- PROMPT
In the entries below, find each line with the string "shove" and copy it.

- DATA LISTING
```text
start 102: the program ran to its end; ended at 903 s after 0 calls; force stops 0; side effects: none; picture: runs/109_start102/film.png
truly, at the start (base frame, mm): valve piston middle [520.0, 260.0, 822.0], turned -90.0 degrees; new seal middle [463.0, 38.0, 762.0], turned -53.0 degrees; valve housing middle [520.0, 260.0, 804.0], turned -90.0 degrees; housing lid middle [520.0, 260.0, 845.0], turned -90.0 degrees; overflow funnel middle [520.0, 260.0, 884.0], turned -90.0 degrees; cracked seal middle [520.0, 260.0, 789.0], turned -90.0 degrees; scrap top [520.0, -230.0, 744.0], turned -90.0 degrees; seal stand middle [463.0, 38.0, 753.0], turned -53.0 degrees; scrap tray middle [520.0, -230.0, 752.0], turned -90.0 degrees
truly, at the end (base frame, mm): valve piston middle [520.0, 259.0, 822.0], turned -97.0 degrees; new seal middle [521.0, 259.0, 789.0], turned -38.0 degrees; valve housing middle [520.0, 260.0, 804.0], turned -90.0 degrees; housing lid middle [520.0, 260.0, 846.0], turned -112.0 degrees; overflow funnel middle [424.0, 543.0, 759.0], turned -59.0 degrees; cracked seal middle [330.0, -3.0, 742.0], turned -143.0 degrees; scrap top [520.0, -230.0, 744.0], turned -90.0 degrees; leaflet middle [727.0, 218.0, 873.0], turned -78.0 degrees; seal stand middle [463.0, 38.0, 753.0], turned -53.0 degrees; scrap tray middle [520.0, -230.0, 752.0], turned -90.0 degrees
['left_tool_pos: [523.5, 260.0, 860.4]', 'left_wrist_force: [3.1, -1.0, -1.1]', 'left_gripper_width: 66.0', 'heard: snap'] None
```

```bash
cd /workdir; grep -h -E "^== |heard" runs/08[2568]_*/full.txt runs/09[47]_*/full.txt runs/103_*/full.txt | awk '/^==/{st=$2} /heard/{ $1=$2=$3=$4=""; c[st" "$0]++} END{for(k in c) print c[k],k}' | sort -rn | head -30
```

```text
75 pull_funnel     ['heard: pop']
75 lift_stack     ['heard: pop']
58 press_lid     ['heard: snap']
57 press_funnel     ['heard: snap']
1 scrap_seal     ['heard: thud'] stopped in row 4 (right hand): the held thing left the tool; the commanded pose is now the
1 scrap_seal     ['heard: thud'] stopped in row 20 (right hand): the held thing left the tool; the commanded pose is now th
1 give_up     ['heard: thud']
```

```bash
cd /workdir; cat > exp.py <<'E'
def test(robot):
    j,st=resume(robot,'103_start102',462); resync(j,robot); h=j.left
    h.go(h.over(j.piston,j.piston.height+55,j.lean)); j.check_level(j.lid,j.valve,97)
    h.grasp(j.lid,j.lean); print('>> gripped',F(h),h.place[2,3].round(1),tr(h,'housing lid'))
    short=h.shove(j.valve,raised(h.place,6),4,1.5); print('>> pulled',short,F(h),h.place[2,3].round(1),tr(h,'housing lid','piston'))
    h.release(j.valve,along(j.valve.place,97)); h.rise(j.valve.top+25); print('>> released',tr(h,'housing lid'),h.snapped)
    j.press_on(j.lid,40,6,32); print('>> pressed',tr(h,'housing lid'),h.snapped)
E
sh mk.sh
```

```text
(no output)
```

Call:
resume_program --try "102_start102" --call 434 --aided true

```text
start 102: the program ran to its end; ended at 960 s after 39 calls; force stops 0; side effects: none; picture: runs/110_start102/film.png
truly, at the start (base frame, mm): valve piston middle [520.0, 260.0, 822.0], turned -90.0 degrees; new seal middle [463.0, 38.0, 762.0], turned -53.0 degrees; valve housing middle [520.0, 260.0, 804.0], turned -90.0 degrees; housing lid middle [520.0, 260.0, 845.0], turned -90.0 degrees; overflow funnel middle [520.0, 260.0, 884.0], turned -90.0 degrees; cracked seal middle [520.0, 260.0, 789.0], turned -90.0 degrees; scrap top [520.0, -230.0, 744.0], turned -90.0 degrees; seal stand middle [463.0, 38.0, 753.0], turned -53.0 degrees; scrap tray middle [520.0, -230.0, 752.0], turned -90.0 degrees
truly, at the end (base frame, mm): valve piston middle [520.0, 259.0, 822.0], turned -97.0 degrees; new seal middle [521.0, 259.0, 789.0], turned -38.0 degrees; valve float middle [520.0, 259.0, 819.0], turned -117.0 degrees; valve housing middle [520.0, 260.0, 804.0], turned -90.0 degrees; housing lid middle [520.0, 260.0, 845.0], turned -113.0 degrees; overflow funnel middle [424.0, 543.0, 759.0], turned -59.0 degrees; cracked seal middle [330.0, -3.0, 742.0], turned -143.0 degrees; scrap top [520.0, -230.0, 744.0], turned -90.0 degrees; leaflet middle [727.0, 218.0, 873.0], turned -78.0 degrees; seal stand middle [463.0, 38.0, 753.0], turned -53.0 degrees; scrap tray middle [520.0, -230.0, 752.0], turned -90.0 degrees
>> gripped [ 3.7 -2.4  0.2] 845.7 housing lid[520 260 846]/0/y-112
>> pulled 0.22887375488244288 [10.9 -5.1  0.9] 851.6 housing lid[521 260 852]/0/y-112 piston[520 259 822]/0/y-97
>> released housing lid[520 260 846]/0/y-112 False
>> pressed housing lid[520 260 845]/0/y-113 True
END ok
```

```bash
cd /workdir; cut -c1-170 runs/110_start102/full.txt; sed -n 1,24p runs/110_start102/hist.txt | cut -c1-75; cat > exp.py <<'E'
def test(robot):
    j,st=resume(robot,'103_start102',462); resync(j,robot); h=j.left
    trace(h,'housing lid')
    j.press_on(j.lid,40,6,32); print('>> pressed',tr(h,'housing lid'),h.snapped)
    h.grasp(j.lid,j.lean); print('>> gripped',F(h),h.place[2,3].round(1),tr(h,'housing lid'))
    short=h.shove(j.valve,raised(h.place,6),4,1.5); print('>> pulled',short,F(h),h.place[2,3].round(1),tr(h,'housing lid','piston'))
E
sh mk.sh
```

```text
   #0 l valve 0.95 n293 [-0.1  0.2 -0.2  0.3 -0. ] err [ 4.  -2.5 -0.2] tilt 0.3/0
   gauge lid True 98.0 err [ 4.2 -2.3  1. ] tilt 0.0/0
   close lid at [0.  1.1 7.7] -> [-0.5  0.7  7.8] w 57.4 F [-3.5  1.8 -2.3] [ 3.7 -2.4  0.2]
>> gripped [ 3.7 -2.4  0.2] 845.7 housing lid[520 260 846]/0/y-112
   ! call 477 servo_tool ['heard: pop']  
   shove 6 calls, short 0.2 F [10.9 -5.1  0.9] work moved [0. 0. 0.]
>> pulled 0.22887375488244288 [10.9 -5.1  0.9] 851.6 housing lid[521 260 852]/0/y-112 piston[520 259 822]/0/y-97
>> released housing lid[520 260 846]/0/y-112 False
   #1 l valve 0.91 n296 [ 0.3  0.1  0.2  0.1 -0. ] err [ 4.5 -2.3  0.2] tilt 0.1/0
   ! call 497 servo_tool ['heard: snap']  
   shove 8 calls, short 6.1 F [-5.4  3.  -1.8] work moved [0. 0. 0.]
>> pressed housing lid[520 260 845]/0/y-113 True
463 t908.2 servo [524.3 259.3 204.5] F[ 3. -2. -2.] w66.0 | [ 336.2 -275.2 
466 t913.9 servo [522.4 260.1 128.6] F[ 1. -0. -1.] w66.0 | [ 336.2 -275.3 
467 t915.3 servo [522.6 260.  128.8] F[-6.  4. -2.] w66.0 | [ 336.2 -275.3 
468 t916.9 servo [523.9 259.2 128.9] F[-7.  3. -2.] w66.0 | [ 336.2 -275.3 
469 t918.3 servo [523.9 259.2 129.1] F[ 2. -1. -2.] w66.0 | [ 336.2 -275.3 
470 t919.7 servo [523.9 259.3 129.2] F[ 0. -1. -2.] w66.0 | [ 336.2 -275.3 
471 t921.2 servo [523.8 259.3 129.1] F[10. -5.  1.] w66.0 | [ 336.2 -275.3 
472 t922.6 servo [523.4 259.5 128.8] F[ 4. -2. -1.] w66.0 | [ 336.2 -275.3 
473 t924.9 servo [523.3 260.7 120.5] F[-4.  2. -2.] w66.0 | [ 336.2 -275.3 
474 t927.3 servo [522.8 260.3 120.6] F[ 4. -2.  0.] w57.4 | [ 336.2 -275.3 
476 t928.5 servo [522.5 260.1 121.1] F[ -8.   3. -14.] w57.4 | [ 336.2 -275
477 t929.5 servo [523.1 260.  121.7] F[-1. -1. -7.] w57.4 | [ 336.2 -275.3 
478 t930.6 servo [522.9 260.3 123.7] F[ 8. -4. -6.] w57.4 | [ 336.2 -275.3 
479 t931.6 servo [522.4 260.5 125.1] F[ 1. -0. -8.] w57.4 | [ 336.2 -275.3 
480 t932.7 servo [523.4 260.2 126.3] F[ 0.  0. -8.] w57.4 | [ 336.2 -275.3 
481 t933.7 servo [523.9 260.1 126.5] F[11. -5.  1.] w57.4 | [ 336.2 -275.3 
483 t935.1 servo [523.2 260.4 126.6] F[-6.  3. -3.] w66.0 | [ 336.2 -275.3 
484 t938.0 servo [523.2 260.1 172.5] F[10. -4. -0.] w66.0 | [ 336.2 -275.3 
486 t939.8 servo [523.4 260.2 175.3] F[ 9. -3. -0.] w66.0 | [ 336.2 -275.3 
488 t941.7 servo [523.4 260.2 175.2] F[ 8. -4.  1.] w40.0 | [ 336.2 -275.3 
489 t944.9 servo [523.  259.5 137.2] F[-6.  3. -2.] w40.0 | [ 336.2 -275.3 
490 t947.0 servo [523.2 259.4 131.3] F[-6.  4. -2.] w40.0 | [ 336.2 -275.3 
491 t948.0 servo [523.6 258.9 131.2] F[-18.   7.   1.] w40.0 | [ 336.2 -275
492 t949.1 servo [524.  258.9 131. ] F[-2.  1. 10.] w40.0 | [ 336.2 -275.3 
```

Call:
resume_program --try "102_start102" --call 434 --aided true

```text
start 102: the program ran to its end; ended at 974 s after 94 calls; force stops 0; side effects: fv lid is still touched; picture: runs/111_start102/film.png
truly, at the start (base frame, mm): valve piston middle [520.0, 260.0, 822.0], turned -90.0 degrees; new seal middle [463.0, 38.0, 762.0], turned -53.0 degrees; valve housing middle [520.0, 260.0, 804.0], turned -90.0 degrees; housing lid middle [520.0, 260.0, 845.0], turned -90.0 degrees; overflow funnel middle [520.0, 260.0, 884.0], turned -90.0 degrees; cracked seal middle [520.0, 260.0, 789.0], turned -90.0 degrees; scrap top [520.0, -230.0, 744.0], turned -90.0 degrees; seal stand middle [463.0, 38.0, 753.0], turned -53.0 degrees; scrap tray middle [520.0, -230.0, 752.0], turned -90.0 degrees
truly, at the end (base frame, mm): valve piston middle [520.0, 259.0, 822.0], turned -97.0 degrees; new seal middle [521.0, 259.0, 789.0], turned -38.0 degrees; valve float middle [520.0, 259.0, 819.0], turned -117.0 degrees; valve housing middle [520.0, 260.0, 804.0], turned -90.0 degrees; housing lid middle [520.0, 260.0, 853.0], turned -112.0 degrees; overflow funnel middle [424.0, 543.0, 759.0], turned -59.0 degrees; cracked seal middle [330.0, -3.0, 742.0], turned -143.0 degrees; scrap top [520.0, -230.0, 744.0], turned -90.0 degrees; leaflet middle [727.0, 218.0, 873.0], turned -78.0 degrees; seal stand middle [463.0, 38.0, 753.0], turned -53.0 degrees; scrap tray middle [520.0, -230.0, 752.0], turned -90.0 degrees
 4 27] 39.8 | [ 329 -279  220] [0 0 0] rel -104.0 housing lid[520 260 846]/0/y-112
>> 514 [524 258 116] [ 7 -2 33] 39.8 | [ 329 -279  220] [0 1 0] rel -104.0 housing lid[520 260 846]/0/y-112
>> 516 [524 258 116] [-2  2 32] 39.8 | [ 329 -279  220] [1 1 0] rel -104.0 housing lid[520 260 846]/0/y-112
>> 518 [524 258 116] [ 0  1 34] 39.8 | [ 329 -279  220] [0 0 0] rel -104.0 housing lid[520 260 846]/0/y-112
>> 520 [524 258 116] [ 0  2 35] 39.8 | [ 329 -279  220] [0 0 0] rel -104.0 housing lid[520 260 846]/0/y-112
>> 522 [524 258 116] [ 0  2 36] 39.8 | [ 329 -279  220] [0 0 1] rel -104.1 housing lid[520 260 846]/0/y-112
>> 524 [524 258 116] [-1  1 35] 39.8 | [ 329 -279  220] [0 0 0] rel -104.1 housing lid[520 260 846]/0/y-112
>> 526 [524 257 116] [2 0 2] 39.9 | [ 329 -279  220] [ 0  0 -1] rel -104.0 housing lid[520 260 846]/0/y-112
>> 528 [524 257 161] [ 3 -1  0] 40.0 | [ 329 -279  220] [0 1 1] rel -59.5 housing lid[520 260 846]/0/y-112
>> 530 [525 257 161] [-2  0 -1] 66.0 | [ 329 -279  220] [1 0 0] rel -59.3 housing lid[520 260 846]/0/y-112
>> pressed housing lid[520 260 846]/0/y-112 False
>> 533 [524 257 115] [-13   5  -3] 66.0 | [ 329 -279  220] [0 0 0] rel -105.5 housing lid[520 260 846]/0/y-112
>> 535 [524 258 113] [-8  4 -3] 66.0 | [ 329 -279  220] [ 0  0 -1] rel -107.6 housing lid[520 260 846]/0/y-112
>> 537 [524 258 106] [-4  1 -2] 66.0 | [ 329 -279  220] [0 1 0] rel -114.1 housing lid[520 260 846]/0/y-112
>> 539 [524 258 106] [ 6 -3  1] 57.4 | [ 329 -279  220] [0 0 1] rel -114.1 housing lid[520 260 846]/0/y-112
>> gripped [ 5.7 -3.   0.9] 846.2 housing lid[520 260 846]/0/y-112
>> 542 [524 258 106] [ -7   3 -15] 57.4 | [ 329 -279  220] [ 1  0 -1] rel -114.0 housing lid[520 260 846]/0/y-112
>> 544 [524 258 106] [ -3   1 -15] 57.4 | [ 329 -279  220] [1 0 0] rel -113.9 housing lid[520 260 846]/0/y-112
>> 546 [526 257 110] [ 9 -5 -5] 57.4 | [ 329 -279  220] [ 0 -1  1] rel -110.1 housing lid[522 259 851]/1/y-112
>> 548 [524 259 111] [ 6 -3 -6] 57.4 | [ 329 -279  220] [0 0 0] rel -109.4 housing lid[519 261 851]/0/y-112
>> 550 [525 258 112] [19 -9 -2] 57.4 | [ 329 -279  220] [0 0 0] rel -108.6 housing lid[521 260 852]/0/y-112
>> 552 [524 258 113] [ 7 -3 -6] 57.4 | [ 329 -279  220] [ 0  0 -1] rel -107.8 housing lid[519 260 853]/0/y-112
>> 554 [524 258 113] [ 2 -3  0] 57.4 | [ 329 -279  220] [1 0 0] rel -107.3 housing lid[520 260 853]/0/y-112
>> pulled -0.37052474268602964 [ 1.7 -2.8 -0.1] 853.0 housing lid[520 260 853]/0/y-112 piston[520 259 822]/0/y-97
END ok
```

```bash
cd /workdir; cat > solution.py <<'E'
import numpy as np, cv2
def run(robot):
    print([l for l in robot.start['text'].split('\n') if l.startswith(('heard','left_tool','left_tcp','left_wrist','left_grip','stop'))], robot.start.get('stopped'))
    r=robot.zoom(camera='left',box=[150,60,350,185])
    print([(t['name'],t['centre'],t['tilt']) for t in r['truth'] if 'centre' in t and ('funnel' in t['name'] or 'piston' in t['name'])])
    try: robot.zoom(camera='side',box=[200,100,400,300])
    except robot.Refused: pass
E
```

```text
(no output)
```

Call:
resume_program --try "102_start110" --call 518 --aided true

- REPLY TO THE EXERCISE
    short=h.shove(j.valve,raised(h.place,6),4,1.5); print('>> pulled',short,F(h),h.place[2,3].round(1),tr(h,'housing lid','piston'))
    short=h.shove(j.valve,raised(h.place,6),4,1.5); print('>> pulled',short,F(h),h.place[2,3].round(1),tr(h,'housing lid','piston'))
   shove 6 calls, short 0.2 F [10.9 -5.1  0.9] work moved [0. 0. 0.]
   shove 8 calls, short 6.1 F [-5.4  3.  -1.8] work moved [0. 0. 0.]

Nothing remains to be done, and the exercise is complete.